幕末から明治、鎖国から開国、士農工商の身分固定社会から四民平等の社会へ。良きも悪しきも国中が大変動を経験した明治維新、黒船により太平の夢を破ったアメリカは、夢と希望の憧れの地として日本の若者の冒険心を掻き立てた。日本の各地から志を抱いた青年がさまざまな方法で万里の波濤を乗り越え、太平洋を横断しアメリカにたどり着いた。その中から一人二人と成功者が出るとその成功談は郷里や近辺に広がり、さらなる移民者が続いた。日本の移民史は多くがこのような経緯を辿っている。

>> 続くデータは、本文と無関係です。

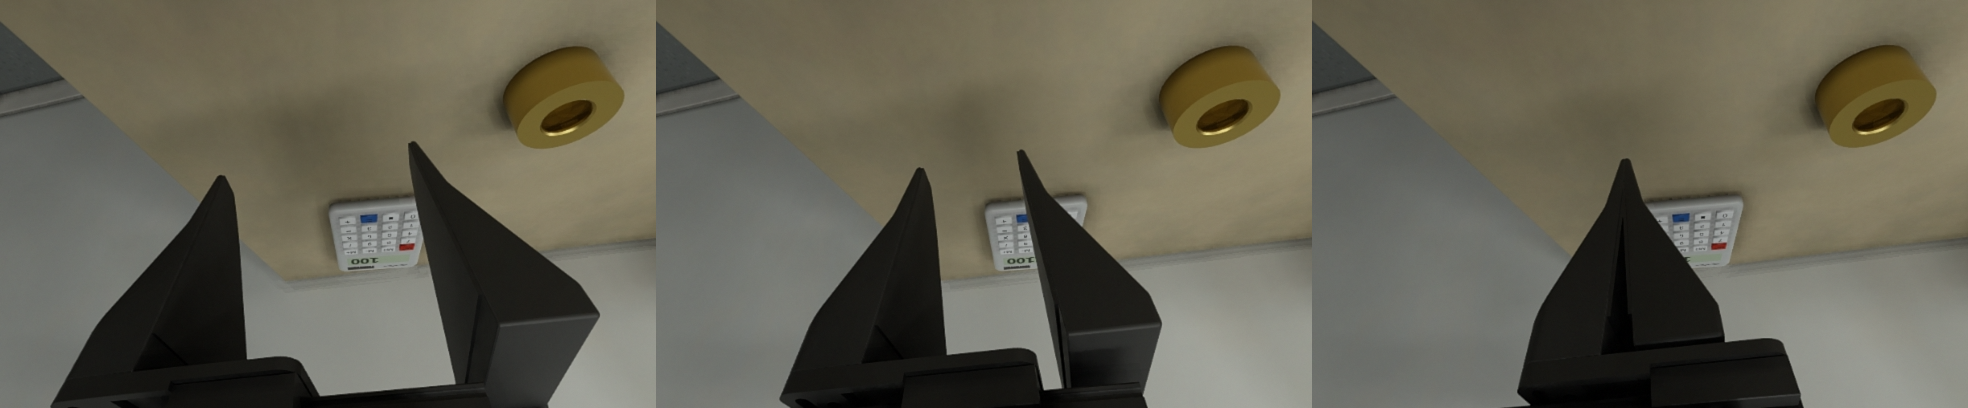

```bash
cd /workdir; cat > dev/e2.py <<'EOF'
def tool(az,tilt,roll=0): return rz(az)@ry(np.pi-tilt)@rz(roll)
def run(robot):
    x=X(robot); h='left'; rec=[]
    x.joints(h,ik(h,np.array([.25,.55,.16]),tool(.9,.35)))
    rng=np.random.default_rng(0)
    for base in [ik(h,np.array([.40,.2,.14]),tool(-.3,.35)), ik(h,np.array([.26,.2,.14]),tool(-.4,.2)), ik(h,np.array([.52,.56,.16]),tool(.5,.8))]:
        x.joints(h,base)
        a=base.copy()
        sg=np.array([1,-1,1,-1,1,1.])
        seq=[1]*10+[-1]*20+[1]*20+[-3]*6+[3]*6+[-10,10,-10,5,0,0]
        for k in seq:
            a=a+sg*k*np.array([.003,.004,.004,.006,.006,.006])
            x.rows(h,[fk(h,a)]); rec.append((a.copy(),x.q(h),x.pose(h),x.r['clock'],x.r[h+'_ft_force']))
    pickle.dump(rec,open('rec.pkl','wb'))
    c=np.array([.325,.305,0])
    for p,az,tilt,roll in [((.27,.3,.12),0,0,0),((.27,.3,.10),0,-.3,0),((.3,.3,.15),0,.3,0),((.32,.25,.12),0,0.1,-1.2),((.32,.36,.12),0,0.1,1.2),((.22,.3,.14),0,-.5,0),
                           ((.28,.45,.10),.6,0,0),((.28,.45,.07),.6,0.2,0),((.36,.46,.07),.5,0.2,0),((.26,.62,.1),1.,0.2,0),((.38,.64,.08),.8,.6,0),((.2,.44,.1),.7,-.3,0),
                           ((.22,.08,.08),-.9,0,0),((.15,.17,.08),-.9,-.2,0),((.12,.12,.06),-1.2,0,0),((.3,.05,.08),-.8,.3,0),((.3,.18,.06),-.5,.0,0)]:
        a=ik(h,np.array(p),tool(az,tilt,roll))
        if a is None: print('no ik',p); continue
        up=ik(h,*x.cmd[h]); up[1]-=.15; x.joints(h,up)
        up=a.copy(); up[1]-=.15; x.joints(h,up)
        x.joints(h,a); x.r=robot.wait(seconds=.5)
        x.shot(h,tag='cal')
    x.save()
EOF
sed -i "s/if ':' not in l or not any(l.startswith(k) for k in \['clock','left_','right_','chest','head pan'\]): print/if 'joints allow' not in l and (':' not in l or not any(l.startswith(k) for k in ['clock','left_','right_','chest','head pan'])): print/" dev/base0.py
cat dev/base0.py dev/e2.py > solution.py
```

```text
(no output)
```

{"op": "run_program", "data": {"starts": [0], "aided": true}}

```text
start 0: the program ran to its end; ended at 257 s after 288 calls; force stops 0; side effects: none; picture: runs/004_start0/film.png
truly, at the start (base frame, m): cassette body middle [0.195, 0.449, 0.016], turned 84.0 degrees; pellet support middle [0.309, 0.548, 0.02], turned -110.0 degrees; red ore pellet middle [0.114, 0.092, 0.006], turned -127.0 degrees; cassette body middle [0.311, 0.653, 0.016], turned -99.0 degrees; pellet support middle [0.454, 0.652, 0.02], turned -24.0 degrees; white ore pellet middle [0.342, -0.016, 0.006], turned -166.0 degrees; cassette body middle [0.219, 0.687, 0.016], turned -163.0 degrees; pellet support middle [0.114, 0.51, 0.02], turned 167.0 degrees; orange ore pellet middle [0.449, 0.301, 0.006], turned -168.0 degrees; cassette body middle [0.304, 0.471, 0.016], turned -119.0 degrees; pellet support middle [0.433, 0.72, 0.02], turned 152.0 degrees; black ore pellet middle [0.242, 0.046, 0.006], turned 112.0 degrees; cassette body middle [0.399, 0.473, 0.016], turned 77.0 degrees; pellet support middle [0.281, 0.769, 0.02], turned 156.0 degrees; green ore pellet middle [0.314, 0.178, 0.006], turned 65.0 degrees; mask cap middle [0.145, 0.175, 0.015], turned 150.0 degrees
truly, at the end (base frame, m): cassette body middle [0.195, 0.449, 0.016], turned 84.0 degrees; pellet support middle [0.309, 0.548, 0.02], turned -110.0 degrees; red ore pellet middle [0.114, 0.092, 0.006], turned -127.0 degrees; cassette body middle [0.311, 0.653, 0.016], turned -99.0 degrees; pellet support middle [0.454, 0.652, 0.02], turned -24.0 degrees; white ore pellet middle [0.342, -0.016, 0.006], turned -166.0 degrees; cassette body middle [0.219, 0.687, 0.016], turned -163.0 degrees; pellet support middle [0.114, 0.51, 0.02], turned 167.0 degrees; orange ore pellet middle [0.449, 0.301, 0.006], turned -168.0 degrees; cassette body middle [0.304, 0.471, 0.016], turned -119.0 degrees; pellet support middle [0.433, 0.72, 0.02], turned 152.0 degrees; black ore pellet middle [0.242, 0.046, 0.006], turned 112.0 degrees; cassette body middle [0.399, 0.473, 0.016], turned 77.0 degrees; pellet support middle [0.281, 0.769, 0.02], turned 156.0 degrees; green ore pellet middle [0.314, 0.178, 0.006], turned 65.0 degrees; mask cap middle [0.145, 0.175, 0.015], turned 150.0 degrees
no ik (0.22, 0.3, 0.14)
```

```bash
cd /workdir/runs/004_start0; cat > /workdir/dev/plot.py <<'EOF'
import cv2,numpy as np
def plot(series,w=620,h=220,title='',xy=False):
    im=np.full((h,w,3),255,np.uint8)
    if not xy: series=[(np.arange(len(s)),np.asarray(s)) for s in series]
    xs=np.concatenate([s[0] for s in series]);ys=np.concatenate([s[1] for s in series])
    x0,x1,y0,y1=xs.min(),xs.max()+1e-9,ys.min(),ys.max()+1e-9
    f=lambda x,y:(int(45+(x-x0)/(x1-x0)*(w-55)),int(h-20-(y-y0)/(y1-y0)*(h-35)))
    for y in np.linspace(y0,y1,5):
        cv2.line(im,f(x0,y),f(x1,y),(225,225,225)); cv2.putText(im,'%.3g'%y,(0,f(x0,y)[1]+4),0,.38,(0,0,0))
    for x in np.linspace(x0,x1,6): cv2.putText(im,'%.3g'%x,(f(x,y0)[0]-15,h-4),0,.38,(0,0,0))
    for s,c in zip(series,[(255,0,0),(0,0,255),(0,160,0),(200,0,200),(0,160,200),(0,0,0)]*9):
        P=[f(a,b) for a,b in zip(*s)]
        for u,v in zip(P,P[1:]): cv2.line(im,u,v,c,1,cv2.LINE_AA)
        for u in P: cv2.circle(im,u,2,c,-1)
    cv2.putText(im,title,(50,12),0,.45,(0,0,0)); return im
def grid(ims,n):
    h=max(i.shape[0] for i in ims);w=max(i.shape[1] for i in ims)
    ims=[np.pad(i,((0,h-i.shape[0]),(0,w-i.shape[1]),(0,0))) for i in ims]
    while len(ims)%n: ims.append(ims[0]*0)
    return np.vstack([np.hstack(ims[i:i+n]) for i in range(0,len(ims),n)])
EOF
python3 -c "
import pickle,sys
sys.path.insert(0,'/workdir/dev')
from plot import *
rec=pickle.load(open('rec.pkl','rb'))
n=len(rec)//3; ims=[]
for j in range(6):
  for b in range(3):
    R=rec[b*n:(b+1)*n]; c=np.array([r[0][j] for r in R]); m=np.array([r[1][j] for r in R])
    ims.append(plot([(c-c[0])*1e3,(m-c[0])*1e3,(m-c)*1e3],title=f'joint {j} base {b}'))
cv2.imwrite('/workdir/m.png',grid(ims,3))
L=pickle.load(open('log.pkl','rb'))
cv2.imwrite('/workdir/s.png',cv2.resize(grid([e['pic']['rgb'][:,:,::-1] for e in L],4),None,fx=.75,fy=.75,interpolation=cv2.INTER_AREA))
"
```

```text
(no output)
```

 今年創立100周年を迎える南加愛媛県人会も、何人かの先駆者の苦労が後続者を生み出した。県移民史上特筆すべき二つの出来事。一つは打瀬船による若者の密航、もう一つは愛媛大学の講堂建設資金の募金である。どの県にもさまざまな移民史が語り継がれているが、憧れのアメリカを目指した冒険・苦心談と故郷に対する寄付の心は同じようにそれぞれの移民史を彩っている。
 初期移民の多くは、背後は山、前は海で、漁業を主としながらも村上水軍・河野水軍・塩飽水軍など海賊の伝統も持つ冒険心に富んだ南予出身者に多い。75周年記念誌によると、明治36年16人の若者が50フィートの打瀬船で出航し、嵐に遭遇しながらも59日目に米国太平洋岸のアレナ海岸に漂着した。無念にも二日目には全員が捕まって強制送還されたが、後にはほとんどがさまざまな経過を辿ってアメリカ移住を果した。
 昭和25年、戦後苦境にあえぐ愛媛大学は講堂建設資金をアメリカの同胞・愛媛県人に依頼した。強制収容所から出て生活基盤の整わない中、手弁当で駆け回り1年半後に190万円の資金を集め寄付した。苦しさに郷土愛が勝(まさ)ったのである。愛媛大学にはその講堂が今も残っている。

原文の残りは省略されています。